Step 5: Combining all :
ΨA  ∧ (ΨB ∨ ΨC)(t0)

My final solution is :
∃t1. t0≤t1 ∧ ((∃t1. t0 ≤ t1 ∧ b(t1)  ∧ ∀t2. t0 ≤ t2 ∧ t2 < t1 →a(t2) )∨ (∀t1. t0≤ t1  ∧ a(t0)))

Is this formula in reduced form? Or are they different? I am not sure how to give the numbering for "t".
∃t1. (
(∃t0. t1≤t0 ∧ (∀t2. (t1≤t2 ∧ t2<t0 → a[t2])) ∧ b[t0]) ∨
(∀t0. (t1≤t0 → a[t0]))) ∧ t0≤t1
Your formula is not correct; you have to use new variables since otherwise the free variables are bound which not not be the case.

∃t1. t0≤t1 ∧ ((∃t1. t0≤t1 ∧ b(t1) ∧ ∀t2. t0≤t2 ∧ t2<t1 → a(t2) ) ∨ (∀t1. t0≤t1  ∧ a(t0)))

but should be rather

∃t1. t0≤t1 ∧ ((∃t3. t1≤t3 ∧ b(t3) ∧ ∀t2. t0≤t2 ∧ t2<t3 → a(t2) ) ∨ (∀t4. t1≤t4  ∧ a(t4)))

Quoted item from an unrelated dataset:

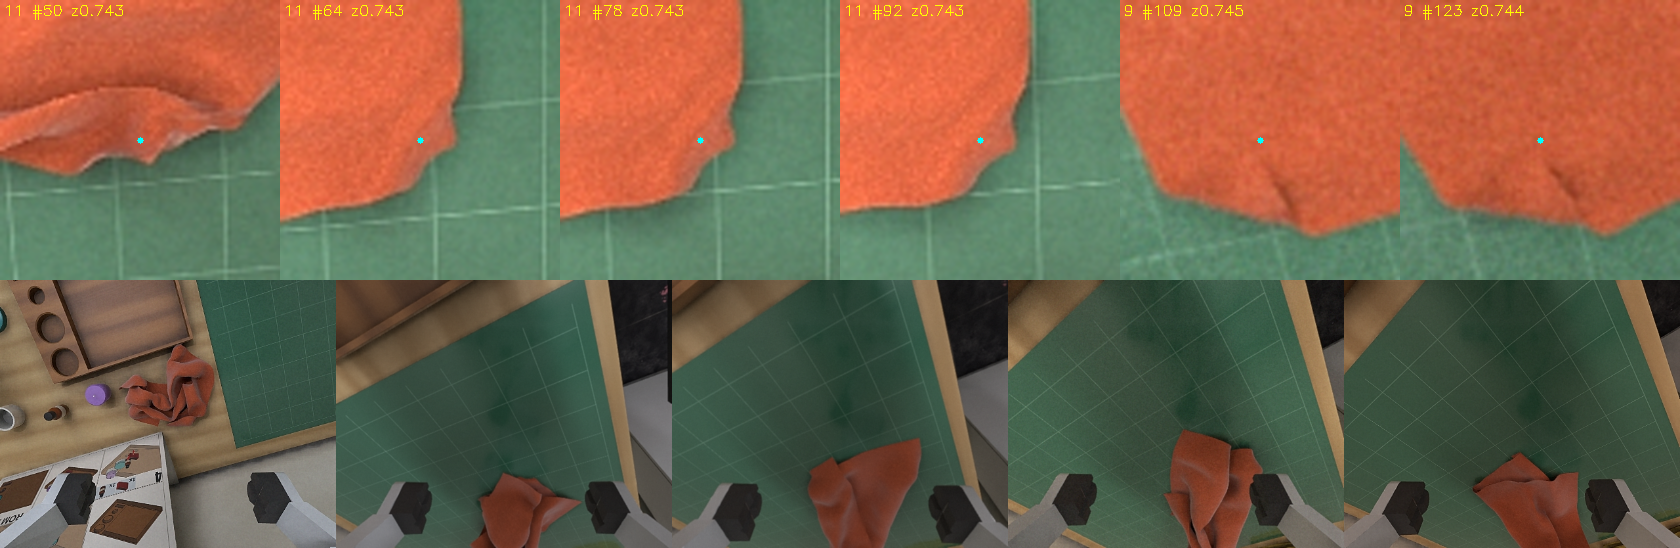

The above is then correct as far as I can see.
Are there any general rules for using new variables? [Is it okay to take t3<t2 like that?]
Can this be a valid one?
∃t1. t1≤t0 ∧ ((∃t2. t1 ≤ t2 ∧ b(t2)   ∧ ∀t3. t1 ≤ t3 ∧ t3 < t2 →a(t3)) ∨ (
∀t4. t1 ≤ t4  ∧ a(t4))
For any instance of Tp2Od that generates a formula with quantifiers, you need fresh variables in case that the body formula would have already that variable that would be used for quantification.
okay..I got it now..Thank you, professor.